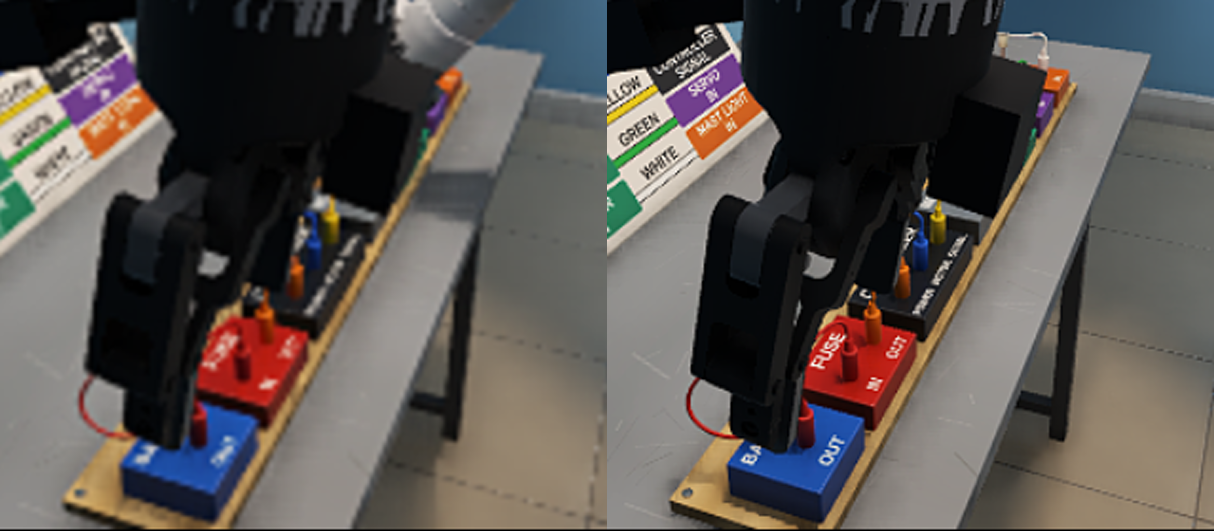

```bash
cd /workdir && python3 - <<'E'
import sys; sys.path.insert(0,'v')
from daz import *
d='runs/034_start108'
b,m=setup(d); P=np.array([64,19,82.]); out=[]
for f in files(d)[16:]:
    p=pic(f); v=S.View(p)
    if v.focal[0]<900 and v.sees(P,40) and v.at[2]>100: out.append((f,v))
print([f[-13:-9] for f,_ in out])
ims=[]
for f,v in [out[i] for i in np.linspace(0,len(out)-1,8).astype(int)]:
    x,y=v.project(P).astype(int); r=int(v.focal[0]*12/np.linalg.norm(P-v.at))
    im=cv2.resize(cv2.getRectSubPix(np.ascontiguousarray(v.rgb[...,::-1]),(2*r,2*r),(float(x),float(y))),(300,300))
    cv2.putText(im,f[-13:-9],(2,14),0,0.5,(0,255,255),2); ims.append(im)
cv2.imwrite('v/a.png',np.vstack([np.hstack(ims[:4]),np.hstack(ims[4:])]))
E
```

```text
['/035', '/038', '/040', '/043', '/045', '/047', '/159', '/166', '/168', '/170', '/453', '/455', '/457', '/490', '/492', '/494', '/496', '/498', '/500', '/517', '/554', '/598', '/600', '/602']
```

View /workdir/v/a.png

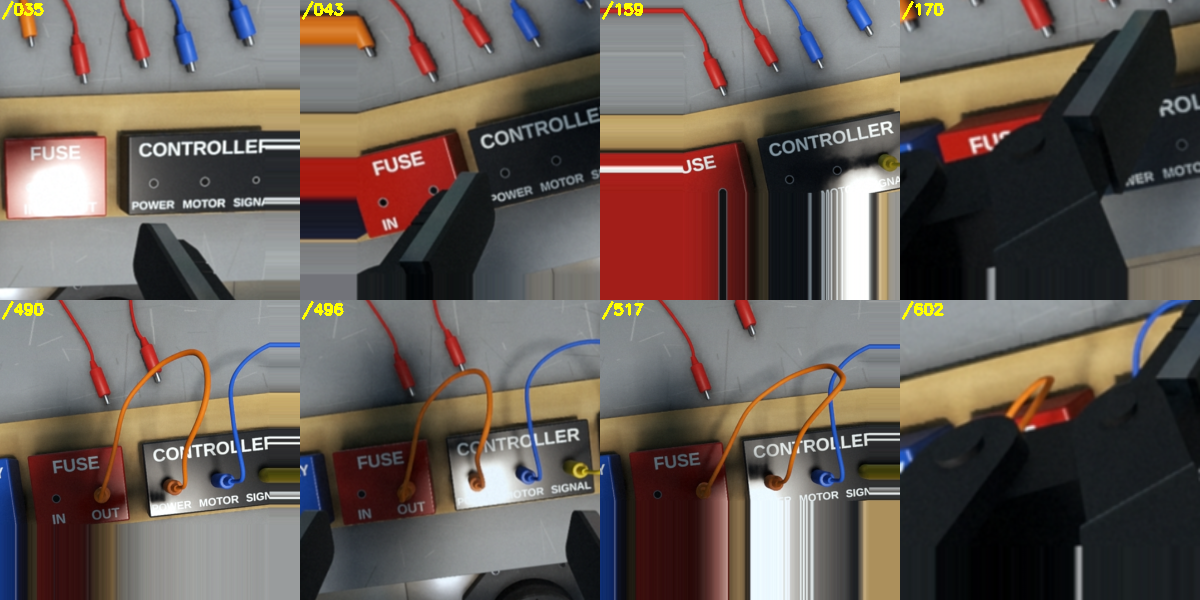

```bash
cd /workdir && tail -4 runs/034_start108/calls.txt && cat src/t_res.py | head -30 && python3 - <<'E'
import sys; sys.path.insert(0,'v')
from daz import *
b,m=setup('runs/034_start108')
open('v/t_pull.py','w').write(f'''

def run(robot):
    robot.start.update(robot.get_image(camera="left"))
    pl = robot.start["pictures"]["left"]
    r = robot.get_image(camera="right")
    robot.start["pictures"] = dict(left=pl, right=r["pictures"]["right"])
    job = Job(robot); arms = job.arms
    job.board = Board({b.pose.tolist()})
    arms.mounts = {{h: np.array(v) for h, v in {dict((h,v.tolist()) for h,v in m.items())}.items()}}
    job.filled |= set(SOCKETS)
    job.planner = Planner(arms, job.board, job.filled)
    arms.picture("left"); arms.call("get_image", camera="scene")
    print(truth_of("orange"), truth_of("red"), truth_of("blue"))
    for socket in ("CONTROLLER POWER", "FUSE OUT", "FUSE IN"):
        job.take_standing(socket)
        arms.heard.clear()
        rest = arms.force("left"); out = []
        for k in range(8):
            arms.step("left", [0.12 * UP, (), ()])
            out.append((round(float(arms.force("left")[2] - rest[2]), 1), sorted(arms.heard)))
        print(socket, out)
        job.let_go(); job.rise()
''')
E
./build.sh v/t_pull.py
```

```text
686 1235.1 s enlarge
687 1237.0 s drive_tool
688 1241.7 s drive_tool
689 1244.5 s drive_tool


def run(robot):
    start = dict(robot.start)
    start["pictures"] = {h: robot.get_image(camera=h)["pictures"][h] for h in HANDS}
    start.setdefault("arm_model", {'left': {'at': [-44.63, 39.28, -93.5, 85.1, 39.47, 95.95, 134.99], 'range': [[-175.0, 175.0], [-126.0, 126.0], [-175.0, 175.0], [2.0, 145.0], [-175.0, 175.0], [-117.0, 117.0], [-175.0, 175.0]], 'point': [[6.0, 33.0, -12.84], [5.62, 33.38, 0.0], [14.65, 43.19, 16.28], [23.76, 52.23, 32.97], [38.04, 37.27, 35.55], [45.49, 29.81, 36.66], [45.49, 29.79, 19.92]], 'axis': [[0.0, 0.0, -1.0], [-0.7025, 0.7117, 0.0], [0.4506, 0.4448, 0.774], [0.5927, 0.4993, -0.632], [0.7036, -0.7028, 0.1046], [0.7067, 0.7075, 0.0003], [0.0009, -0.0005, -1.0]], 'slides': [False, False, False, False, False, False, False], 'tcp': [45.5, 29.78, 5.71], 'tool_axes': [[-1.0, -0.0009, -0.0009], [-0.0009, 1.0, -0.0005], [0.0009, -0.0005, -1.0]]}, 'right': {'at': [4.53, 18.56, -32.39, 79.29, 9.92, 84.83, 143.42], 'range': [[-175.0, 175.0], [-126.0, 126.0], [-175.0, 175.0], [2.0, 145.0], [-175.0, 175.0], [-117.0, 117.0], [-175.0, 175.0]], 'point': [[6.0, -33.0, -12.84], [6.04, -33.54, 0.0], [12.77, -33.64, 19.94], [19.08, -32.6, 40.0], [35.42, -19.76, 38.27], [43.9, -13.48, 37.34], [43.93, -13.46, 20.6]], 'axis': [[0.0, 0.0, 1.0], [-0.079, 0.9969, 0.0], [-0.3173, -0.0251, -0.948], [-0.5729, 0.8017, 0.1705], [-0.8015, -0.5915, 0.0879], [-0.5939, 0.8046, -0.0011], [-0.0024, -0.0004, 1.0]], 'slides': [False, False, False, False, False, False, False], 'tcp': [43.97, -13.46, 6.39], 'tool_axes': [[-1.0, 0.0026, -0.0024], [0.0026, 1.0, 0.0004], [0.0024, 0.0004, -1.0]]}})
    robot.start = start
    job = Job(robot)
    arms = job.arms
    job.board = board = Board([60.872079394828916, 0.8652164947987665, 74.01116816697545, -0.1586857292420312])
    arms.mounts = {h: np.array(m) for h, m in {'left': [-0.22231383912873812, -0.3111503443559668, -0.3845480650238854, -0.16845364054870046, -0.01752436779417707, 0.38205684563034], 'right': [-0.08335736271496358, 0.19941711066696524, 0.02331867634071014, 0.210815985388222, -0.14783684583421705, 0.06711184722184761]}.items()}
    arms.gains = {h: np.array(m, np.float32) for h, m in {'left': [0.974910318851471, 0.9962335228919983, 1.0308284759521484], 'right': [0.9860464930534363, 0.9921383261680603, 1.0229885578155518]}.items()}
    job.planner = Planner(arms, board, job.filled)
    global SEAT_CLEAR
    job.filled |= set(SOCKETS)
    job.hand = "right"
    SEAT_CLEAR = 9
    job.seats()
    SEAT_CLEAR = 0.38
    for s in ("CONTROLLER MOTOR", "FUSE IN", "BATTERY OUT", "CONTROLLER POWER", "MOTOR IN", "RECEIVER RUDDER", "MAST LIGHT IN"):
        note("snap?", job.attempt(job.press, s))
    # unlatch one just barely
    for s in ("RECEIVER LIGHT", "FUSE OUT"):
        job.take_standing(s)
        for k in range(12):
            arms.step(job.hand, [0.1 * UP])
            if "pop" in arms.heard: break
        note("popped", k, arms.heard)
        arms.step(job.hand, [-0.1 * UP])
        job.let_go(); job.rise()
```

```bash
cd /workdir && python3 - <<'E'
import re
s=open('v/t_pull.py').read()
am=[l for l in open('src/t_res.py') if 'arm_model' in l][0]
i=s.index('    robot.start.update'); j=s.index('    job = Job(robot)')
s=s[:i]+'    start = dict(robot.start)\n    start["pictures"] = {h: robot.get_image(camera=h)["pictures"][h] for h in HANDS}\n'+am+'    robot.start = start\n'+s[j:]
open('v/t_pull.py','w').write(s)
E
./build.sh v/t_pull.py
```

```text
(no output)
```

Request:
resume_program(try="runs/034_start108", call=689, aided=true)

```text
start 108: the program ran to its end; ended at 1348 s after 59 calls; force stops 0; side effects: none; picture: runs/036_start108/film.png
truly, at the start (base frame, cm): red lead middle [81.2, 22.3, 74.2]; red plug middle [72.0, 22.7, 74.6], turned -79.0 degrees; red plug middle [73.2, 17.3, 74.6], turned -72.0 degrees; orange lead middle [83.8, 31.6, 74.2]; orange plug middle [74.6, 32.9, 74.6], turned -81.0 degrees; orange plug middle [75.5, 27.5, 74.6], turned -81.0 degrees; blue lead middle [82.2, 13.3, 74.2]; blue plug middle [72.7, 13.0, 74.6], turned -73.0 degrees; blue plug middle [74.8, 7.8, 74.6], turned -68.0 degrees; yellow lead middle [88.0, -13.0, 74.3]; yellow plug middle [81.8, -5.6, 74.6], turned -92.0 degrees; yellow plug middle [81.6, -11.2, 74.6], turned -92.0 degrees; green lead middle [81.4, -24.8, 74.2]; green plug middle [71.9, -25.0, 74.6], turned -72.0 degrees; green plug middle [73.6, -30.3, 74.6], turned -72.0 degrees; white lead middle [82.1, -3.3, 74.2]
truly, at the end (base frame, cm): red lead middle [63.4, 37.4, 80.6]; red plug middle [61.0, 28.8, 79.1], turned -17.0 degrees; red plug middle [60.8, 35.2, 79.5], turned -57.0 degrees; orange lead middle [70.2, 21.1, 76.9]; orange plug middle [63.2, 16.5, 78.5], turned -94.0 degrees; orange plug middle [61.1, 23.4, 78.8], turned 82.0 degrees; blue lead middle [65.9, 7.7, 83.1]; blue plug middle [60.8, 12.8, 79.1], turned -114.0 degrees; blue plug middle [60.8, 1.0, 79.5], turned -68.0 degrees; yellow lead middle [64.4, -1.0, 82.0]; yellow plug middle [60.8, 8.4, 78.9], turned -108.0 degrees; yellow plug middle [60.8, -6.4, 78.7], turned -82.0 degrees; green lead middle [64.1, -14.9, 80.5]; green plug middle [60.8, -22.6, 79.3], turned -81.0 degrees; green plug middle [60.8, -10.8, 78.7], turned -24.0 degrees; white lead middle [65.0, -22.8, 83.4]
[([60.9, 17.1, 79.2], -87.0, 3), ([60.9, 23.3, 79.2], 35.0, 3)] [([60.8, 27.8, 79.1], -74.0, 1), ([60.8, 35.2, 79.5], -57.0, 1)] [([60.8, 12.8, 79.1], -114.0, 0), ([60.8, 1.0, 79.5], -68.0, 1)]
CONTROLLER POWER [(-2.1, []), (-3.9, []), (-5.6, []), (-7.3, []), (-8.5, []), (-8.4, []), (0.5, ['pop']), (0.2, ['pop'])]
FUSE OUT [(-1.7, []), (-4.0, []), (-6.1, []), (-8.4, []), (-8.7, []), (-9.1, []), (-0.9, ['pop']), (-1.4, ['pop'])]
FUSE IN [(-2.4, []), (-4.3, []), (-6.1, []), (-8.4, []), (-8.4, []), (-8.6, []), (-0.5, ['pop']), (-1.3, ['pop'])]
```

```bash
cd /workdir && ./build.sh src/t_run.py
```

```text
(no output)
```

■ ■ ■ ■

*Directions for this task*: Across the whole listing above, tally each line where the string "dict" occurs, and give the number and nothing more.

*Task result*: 4